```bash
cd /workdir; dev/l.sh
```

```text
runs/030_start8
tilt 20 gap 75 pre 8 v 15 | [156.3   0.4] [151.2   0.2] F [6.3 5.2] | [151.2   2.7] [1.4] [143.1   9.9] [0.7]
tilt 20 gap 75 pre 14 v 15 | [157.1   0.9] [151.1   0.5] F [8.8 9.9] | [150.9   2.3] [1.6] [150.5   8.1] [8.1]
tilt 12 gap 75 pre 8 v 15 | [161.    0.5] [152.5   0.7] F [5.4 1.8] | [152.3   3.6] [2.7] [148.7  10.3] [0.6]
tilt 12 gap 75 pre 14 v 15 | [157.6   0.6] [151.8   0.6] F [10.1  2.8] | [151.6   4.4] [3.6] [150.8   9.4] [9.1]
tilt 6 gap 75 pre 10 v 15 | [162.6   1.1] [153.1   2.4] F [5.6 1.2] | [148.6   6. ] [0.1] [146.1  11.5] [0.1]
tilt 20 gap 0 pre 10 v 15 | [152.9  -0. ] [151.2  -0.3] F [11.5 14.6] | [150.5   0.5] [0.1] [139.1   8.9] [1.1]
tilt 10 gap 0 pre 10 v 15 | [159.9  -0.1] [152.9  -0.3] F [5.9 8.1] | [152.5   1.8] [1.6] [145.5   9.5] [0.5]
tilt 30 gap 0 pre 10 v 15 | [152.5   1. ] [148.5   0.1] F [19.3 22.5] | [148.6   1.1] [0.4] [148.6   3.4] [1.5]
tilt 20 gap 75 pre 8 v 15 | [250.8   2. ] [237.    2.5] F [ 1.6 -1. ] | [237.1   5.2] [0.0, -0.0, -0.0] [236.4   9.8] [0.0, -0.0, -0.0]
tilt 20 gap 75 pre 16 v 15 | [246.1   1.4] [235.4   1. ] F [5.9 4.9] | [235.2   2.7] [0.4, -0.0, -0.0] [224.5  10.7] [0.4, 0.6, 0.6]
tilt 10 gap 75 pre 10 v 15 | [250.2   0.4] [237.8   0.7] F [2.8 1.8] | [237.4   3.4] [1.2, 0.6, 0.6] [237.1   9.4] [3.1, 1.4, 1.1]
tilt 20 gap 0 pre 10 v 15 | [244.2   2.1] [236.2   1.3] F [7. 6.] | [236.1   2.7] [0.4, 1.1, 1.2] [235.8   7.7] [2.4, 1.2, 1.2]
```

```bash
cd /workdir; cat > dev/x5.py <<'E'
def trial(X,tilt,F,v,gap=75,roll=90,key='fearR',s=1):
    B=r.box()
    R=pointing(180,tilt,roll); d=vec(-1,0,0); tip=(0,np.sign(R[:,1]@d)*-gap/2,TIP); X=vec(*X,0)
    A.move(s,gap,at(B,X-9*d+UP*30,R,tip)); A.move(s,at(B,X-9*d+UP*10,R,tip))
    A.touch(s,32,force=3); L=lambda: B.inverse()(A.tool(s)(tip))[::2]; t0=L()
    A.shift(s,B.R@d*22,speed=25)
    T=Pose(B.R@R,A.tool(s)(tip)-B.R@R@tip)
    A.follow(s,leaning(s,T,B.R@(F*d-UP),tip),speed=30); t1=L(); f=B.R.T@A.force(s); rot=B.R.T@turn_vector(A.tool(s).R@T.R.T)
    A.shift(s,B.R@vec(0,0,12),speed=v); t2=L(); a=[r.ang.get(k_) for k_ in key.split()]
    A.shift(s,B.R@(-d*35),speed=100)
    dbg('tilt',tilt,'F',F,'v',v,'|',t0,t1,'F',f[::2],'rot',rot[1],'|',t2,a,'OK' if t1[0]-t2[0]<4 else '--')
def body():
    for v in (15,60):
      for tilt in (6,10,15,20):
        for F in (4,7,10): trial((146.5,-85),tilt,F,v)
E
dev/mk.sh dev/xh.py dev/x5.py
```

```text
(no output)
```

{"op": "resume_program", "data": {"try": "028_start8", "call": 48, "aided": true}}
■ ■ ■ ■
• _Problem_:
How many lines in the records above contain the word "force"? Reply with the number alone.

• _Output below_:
2